I decided to get another Colt LE6920 last week just because I could. It had a really nice finish and a "CR" prefix serial number--and knowing that people have gone Ape Shit on the net about not having an LE serial number prefix, I decided to make it a shooter that I don't care if it gets the pretty smacked off of it.

After two short 100-round-each range trips, I noticed the hammer pin had walked out of the left side.

This is not a slam on Colt. I painstakingly lined up the pin to the receiver hole and pushed it back in. The next day I made another 100-round range trip to see if it would walk out again. It did not. I even did a rapid fire 30-round mag dump to see if I could force it to walk out. It stayed. I'm guessing the factory worker who assembled the lower had simply not pushed the pin in all the way and it took two short range trips for it to walk out.

What I'm about to post next is mostly out of curiosity, and that's why I'm posting it in the tech section.
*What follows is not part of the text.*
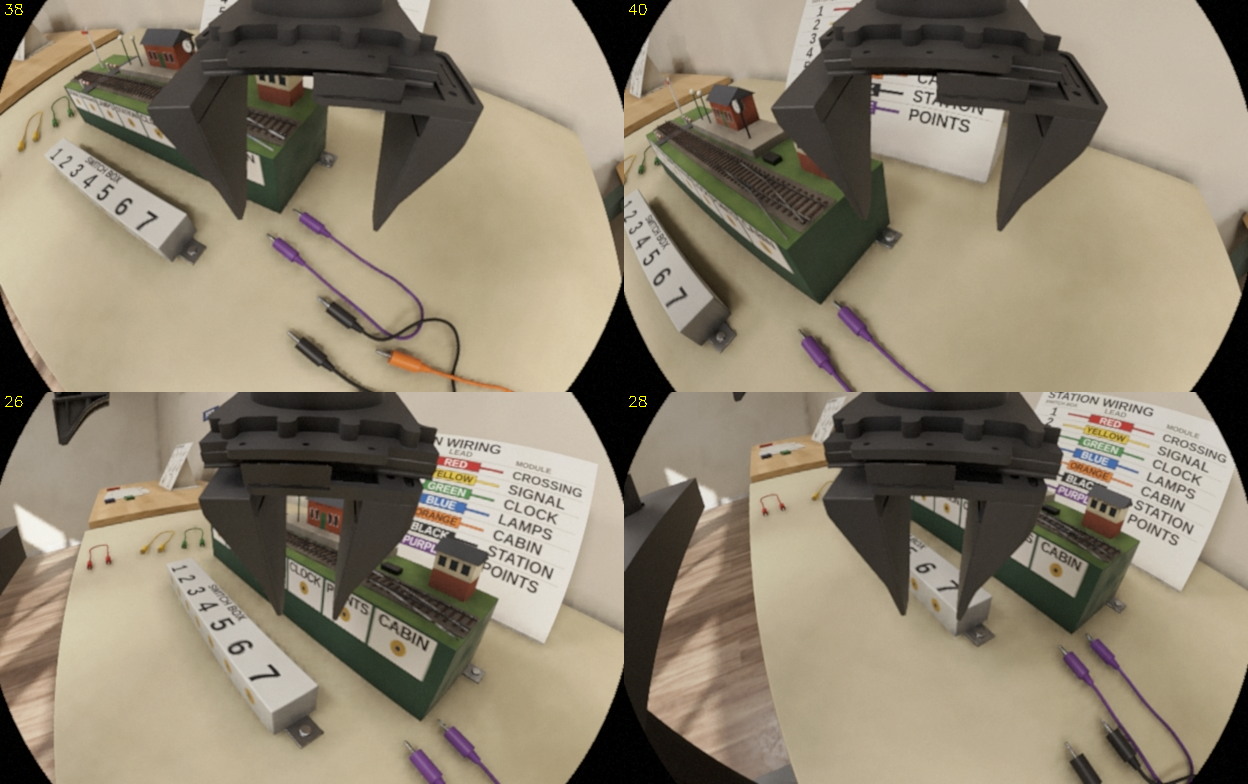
I'm assuming the rifle is GTG at this point since the hammer pin didn't walk out again even with a rapid fire mag dump, but I'm now curious about some of the technical aspects of this.

1. Would the gun have functioned normally with the hammer pin out of the left-hand receiver hole? In other words, how many rounds did I fire with the hammer pin halfway out? I want to know this just as a kudos to the weapon's design, or to realize that maybe the hammer pin must have finished walking out on the last round or I would have had a malfunction. It's just my curiosity is killing me on this.

2. If it would have fired in that condition, is there any danger that the hammer pin in its half-installed state might have done some damage to the hammer pin hole in the right side of the receiver? Should I anticipate that I might experience a hammer pin hole ovalling out in a few thousand rounds? Or is the anodizing sufficiently deep enough and the nature of the weapon's design such that I probably can just rock on knowing that I "fixed" what a Colt employee should have done to begin with?

Just eyeballing things under a magnifying glass, it appears that the only obvious "damage" is that there is a minimal loss of finish around the inside of the hammer pin hole on the right side of the receiver. Under a bright light it looks as round as the trigger pin hole.

Again, I'm assuming all is well and thank the Lord I know enough about this type of thing to simply push the hammer pin back in all the way and soldier on as if nothing happened.

But I'd love to know more about some of the technical aspects of this.